Fertility preservation is a set of medical steps taken before cancer treatment begins to give a child the best possible chance of having children later in life. The right options depend on whether your child has reached puberty. For teenage boys who have started puberty, sperm banking (freezing a sperm sample) is well-established and straightforward. For teenage girls who have started puberty, egg or embryo freezing may be possible — it requires a short course of hormone injections to collect eggs, and this is done in coordination with a fertility specialist alongside the oncology team. For younger, prepubertal children, sperm and egg freezing are not yet possible because the reproductive cells are not mature. In these cases, ovarian tissue or testicular tissue preservation may be discussed — these are more specialised procedures, and the oncology team will explain what is and is not available at your centre. Not every family will have time before treatment starts, but even a brief conversation with the team is worthwhile.
My child has already finished treatment. Is it too late to find out about their fertility?
No — it is never too late to ask. If your child has completed cancer treatment, a fertility assessment can still be done when they are old enough. For boys, a semen analysis in late adolescence or early adulthood can give a clear picture of their fertility status. For girls, blood tests to measure hormone levels (including AMH — anti-Müllerian hormone — which reflects the size of the ovarian egg reserve) can provide useful early information, though hormone levels alone do not tell the full story and fertility specialists can give more complete guidance. Many survivors who do not conceive naturally within a reasonable time can be helped by fertility treatments. Importantly, finding out early — even years before your child plans to start a family — gives more options and more time. Ask the oncology team for a referral to a fertility specialist as part of your child's long-term follow-up care.
Will my child go through normal puberty even if fertility is affected?
Puberty and fertility, while related, are not the same thing. Some children who experience reduced fertility after cancer treatment still go through normal or near-normal puberty, because the cells responsible for hormone production (which drive puberty) and the cells responsible for making eggs or sperm are different. For example, a child can have the hormonal changes of puberty — growth, development of secondary characteristics — while still having a reduced egg or sperm reserve.

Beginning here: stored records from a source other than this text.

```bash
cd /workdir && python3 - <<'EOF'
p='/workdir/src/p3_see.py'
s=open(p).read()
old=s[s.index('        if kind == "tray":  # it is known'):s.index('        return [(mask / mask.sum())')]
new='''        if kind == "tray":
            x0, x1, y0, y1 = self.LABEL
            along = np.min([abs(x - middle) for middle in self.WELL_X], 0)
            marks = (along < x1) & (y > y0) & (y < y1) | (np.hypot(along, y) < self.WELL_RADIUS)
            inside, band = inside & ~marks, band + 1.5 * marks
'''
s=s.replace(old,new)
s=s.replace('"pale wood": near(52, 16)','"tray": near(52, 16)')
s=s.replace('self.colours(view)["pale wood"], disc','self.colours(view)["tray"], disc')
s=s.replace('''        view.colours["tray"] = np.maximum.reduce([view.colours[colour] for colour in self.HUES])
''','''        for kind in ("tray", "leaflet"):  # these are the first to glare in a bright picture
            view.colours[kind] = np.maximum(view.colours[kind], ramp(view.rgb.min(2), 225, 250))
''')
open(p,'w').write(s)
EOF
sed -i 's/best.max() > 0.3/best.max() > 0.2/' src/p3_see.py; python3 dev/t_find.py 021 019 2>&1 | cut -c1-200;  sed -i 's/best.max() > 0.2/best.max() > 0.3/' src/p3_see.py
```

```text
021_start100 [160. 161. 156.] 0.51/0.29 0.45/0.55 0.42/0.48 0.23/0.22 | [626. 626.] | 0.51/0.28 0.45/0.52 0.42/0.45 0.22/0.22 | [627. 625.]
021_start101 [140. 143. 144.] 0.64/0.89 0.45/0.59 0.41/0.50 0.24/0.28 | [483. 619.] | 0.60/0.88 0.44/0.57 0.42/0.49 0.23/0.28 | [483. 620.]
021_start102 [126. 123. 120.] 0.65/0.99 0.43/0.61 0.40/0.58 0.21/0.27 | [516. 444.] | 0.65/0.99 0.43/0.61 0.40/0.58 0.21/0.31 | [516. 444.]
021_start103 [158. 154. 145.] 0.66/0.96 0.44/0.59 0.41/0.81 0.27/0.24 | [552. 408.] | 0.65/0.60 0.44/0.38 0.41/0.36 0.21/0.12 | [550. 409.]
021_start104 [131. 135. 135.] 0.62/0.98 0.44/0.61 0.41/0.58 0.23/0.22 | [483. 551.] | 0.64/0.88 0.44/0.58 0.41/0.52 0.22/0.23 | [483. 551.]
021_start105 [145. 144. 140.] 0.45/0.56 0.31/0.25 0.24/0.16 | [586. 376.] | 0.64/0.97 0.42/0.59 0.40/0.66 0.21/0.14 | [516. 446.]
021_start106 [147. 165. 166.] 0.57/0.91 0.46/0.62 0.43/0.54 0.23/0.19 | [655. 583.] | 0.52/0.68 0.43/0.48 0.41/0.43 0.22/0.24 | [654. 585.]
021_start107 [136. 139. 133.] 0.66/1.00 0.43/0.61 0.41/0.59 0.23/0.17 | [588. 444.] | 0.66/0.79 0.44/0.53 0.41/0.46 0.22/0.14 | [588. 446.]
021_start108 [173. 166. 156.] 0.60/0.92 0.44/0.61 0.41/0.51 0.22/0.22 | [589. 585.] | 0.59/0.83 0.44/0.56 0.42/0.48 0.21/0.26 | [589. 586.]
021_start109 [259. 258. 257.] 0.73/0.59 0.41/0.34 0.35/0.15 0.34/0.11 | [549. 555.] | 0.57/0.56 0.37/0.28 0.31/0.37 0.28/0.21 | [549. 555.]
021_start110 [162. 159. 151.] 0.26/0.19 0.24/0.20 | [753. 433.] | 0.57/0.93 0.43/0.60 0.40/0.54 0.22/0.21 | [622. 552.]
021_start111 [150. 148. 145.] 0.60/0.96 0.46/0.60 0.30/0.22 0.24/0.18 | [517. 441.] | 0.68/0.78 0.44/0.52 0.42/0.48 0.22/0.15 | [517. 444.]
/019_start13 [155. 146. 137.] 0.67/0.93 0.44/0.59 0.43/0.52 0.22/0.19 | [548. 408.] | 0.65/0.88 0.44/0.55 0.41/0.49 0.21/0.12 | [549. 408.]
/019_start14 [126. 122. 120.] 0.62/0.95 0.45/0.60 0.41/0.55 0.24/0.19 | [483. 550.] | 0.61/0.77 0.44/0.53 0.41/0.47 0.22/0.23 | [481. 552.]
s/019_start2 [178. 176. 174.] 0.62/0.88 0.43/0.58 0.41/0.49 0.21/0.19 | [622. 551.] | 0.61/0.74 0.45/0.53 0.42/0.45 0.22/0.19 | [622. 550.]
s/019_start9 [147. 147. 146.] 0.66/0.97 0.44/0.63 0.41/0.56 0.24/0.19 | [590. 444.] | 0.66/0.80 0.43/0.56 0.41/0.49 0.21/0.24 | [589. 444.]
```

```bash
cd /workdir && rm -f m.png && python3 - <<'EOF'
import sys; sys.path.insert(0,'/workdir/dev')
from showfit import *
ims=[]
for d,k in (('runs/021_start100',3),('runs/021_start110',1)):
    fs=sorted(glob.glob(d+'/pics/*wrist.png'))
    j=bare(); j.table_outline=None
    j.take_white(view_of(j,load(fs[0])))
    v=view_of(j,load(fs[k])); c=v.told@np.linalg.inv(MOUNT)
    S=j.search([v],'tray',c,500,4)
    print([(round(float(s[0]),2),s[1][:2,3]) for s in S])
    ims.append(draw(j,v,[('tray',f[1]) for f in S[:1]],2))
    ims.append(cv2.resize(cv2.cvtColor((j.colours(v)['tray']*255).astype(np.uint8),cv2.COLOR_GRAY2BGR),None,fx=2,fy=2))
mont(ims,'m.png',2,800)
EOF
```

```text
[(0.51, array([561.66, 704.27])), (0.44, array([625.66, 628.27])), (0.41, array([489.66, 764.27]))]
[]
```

However, some treatments, particularly higher doses of radiation to the brain or to the gonads themselves, can also affect hormone production and delay or alter puberty. The oncology team will monitor your child's growth and hormonal development during and after treatment. If there are concerns, they will refer your child to a paediatric endocrinologist. Do not hesitate to raise any concerns you notice at home — changes in growth, delayed puberty signs, or anything else that worries you — at your child's follow-up appointments.
Are children born to cancer survivors at higher risk of cancer themselves?
Research in large groups of childhood cancer survivors has been reassuring: children born to survivors of childhood cancer — both through natural conception and through fertility treatments — are not at significantly higher risk of cancer compared with children in the general population, except in cases where the parent's cancer was caused by a known inherited genetic condition (such as retinoblastoma, certain cases of Wilms tumour, or Li-Fraumeni syndrome). If your child's cancer was linked to a hereditary condition, genetic counselling is strongly recommended before they start their own family, so that the implications for their future children can be understood. For the vast majority of childhood cancer types that are not hereditary, survivors can be reassured that their children are not at elevated risk from the cancer treatment alone. Your oncology team will tell you clearly if a hereditary factor was identified in your child's case.
This page is for general information only and does not replace medical advice from your child's oncology team. Every child's situation is different. Always discuss fertility preservation and follow-up care directly with your treating doctor.